The HBP/EBRAINS Knowledge Graph is a semantic graph database (in the sense of graph theory). It consists of “nodes”, each of which contains metadata about a specific aspect of a neuroscience experiment. These nodes are connected to each other, and the connections represent the relationships between the different pieces of metadata (for example, a node representing a slice of rat hippocampus will be connected to other nodes representing each of the neurons in that slice that was recorded from with an electrode, or reconstructed from microscopy images. The connections between nodes are of many different types, so that we can represent precisely the meaning of the connection, the type of the relationship (this is why we call it a _semantic_ graph). This graph structure gives great flexibility and ease of evolution compared to a traditional database.

Todo

insert a figure here showing a part of the graph

fairgraph maps the Knowledge Graph onto connected Python objects. For example, a node in the graph containing metadata about a neuron whose activity was recorded using patch-clamp electrophysiology is represented by a Python object PatchedCell whose attributes correspond to the metadata stored in that node _and_ to the semantic connections to other nodes.

Alternatives¶

Todo

write about KG Query API, pyxus, KG Query Python pip

Querying the Knowledge Graph¶

Setting up a connection¶

Communication between fairgraph metadata objects and the Knowledge Graph web service is through a client object, for which an access token associated with an HBP Identity account is needed. To obtain an HBP Identity account, please see https://services.humanbrainproject.eu/oidc/account/request.

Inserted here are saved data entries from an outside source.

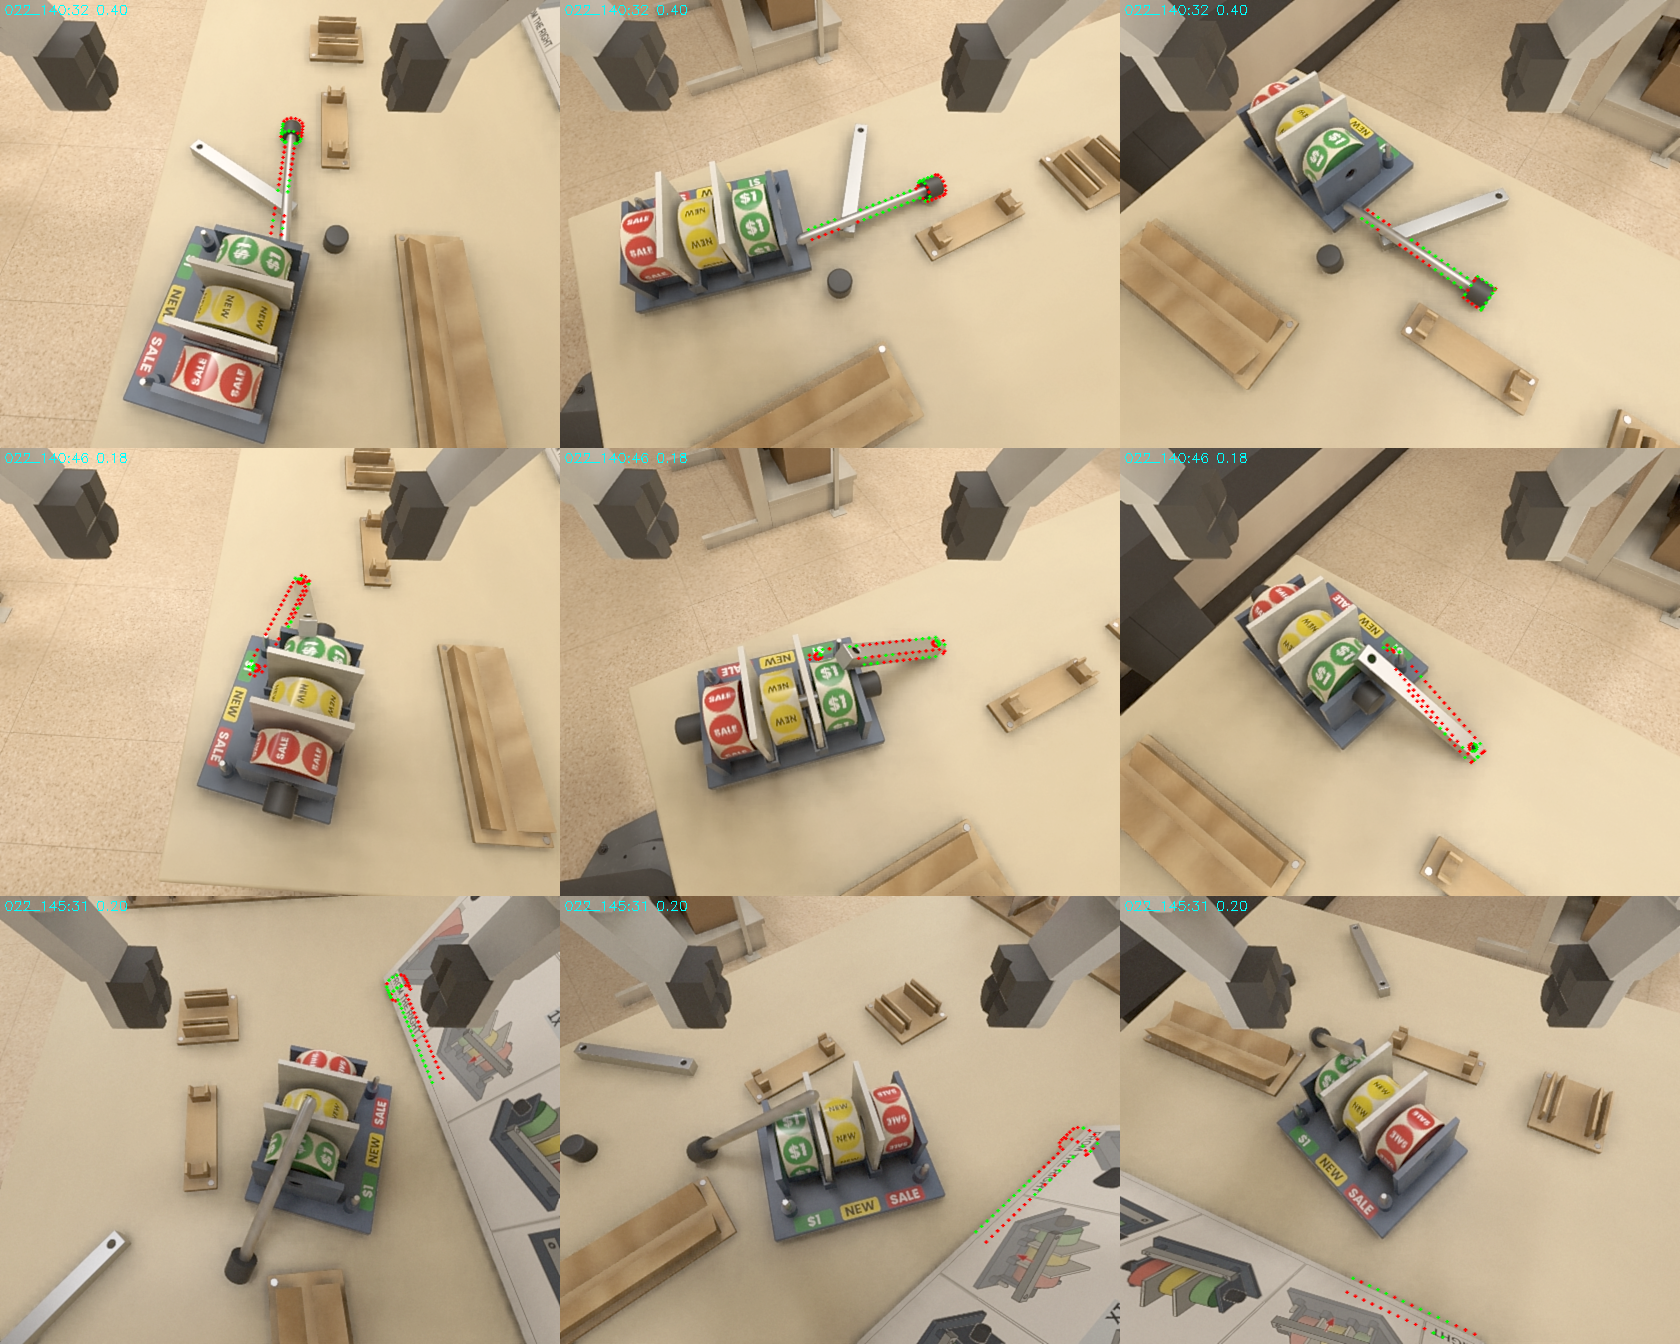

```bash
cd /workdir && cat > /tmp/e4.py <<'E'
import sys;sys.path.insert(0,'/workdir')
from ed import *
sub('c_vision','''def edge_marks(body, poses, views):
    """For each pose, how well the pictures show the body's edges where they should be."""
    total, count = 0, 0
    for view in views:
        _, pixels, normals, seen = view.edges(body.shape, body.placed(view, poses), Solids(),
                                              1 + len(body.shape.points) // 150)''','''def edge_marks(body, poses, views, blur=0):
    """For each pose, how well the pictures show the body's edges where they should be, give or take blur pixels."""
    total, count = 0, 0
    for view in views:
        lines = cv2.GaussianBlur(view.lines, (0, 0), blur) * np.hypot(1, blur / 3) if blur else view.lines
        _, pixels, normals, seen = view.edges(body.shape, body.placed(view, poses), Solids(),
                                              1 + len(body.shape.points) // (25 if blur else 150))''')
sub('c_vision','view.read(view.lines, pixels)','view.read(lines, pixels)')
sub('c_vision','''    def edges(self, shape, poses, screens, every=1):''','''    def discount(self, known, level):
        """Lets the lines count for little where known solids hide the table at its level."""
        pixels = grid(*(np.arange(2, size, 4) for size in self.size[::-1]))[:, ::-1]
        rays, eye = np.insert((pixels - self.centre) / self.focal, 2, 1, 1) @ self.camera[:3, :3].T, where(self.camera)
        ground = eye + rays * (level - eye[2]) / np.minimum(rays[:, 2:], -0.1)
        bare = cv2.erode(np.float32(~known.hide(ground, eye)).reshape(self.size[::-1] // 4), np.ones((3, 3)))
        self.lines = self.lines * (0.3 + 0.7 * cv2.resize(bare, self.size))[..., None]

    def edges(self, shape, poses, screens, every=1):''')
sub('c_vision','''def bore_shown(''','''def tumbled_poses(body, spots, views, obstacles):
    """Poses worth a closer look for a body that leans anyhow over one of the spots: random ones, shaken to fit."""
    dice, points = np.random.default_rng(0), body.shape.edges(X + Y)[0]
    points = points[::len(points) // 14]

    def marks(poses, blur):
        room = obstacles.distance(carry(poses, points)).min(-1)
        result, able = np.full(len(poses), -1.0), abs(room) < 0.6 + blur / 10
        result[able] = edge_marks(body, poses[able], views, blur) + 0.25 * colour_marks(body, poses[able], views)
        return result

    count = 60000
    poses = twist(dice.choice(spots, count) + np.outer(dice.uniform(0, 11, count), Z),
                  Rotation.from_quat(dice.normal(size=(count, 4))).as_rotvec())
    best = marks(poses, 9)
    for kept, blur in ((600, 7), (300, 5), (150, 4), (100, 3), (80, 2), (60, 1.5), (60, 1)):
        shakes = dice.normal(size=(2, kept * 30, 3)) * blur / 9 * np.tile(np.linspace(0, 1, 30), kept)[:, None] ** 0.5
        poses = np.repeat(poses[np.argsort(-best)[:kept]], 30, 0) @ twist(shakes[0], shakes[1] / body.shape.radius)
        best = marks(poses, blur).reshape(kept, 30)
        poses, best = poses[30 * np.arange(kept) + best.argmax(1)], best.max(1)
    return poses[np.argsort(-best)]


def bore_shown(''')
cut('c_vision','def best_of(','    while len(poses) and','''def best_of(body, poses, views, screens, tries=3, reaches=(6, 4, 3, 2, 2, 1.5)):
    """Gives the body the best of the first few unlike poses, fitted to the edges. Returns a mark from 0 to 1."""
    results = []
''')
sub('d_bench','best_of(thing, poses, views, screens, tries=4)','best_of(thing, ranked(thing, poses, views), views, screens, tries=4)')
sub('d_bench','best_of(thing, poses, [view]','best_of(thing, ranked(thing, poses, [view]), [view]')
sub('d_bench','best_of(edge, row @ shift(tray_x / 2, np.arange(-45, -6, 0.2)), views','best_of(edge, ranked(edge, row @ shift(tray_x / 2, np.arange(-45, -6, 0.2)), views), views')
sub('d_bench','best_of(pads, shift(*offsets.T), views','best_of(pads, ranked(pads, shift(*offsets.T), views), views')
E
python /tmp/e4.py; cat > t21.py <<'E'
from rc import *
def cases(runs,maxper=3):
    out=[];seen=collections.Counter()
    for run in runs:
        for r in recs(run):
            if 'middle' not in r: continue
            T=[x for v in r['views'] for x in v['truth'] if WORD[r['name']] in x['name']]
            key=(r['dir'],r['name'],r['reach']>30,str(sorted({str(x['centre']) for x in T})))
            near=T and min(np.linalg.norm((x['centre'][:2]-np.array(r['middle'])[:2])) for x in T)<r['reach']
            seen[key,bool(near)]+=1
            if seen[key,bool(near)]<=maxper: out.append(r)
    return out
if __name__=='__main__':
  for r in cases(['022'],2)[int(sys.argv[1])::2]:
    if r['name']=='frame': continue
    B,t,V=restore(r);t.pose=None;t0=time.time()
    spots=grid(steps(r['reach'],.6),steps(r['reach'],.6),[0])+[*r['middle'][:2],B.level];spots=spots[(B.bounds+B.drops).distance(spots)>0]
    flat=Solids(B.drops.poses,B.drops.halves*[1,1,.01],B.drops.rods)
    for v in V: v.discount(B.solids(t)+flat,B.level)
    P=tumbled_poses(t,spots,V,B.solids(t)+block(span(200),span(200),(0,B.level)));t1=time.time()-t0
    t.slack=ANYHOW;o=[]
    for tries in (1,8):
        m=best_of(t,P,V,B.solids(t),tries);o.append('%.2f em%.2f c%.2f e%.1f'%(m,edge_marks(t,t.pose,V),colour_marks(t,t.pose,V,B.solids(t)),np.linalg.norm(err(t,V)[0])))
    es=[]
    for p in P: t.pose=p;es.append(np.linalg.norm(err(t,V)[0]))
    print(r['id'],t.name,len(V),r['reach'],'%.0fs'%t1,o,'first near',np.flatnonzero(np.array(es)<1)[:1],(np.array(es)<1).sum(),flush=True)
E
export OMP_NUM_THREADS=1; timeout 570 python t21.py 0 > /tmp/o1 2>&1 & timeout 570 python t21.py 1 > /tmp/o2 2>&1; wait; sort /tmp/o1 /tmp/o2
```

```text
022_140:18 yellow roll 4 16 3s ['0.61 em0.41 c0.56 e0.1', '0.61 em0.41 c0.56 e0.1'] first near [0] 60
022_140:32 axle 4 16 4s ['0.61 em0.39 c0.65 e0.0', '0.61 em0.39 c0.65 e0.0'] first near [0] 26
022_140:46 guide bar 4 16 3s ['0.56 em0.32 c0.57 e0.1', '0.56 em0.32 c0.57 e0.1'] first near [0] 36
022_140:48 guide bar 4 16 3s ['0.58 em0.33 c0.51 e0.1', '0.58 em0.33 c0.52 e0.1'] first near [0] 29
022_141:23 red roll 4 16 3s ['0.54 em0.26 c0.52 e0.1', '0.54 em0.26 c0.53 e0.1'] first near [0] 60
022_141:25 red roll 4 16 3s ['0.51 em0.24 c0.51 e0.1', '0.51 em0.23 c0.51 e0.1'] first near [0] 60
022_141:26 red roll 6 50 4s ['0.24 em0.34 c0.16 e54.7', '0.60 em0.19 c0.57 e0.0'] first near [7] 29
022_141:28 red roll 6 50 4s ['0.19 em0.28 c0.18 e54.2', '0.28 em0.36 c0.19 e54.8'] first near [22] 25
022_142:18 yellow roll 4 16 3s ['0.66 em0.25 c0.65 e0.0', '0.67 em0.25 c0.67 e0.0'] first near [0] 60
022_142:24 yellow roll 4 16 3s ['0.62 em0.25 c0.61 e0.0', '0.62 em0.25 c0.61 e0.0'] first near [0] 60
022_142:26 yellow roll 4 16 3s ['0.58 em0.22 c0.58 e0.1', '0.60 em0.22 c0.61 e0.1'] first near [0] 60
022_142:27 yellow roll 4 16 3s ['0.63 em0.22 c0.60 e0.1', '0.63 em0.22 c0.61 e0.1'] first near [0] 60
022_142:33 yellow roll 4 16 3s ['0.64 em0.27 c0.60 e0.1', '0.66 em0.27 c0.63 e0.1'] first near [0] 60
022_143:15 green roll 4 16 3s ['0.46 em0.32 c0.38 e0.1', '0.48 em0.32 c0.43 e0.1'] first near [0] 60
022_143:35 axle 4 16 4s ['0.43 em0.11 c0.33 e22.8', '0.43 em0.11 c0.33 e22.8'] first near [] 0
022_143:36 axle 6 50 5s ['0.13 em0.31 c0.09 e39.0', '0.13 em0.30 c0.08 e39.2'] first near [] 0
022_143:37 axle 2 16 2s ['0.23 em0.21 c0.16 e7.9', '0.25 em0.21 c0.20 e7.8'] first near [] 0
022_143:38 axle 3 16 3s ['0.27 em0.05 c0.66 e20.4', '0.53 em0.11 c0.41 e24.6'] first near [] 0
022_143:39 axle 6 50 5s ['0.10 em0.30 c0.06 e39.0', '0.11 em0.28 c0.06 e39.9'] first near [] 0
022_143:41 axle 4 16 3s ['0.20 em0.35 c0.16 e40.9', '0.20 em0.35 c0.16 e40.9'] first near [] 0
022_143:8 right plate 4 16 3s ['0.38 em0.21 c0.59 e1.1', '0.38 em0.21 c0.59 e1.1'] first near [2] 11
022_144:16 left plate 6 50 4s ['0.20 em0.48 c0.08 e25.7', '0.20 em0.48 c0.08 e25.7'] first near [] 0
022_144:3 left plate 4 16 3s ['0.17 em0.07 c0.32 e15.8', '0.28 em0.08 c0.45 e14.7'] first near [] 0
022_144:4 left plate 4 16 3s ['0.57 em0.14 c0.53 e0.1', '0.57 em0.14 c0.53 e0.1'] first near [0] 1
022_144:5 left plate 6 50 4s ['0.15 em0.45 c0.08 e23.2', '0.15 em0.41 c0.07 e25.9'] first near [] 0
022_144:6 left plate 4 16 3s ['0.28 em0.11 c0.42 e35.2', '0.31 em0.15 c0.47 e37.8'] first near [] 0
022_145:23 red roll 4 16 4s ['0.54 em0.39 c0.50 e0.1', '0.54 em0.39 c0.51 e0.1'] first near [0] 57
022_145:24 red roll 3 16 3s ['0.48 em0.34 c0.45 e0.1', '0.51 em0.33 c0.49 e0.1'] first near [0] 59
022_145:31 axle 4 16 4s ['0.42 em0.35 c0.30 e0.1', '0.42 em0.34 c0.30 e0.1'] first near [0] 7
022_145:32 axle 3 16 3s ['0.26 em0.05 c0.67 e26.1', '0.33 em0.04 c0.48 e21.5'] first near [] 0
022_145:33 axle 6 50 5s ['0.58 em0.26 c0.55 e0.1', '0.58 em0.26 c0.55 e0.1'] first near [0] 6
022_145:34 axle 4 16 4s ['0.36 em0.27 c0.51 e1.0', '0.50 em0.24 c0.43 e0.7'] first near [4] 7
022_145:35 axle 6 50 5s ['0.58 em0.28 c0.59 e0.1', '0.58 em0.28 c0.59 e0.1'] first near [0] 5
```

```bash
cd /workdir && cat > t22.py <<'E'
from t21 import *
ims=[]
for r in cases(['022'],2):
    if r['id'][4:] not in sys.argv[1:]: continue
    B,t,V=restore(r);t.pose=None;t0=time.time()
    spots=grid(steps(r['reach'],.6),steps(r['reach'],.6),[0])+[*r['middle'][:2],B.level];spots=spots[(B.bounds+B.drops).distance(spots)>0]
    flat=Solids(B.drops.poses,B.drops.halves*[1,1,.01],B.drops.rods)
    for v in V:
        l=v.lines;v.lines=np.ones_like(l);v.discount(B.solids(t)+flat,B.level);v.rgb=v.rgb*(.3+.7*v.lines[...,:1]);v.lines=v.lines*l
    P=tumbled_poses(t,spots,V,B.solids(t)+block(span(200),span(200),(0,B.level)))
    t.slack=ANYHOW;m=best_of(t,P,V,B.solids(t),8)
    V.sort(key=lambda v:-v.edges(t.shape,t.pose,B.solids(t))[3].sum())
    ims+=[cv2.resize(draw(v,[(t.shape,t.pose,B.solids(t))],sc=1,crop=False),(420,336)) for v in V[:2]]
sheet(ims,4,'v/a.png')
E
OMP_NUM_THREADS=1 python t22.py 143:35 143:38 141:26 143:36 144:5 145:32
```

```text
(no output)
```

If you are working in an HBP Collaboratory Jupyter notebook, you have already logged in with your user name and password, so you can get an access token as follows:

from jupyter_collab_storage import oauth_token_handler
token = oauth_token_handler.get_token()

If working outside the Collaboratory, you can obtain a token from https://nexus-iam.humanbrainproject.org/v0/oauth2/authorize We suggest you then save it as an environment variable, e.g. at a shell prompt:

export HBP_AUTH_TOKEN=eyJhbGci...nPq

and then in Python:

token = os.environ['HBP_AUTH_TOKEN']

Once you have a token:

from fairgraph import KGClient

client = KGClient(token)

Listing the available metadata types¶

Each type of metadata node in the Knowledge Graph is represented by a Python class. These classes are organized into modules according to the domain, e.g. “electrophysiology” or “brainsimulation”. For a full list of domains, see Metadata domains.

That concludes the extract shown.